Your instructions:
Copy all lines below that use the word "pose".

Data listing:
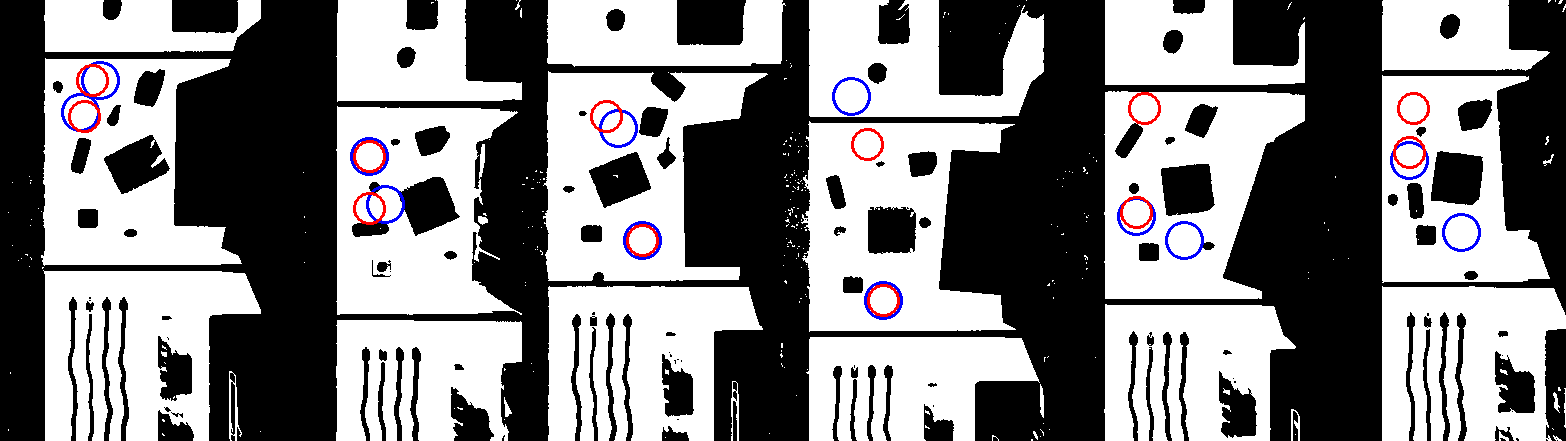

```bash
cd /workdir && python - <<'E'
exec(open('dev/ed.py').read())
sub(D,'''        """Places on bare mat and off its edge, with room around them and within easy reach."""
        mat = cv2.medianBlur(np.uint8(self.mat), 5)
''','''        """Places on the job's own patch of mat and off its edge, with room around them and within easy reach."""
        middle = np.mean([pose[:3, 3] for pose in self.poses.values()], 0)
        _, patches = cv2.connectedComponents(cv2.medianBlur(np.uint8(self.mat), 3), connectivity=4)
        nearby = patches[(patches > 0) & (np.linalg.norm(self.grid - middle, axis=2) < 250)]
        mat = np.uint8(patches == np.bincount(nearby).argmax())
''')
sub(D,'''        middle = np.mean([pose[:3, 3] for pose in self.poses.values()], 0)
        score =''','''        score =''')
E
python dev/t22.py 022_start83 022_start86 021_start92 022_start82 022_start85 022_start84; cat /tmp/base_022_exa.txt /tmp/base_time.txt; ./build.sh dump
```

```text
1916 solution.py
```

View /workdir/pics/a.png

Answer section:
        middle = np.mean([pose[:3, 3] for pose in self.poses.values()], 0)
sub(D,'''        middle = np.mean([pose[:3, 3] for pose in self.poses.values()], 0)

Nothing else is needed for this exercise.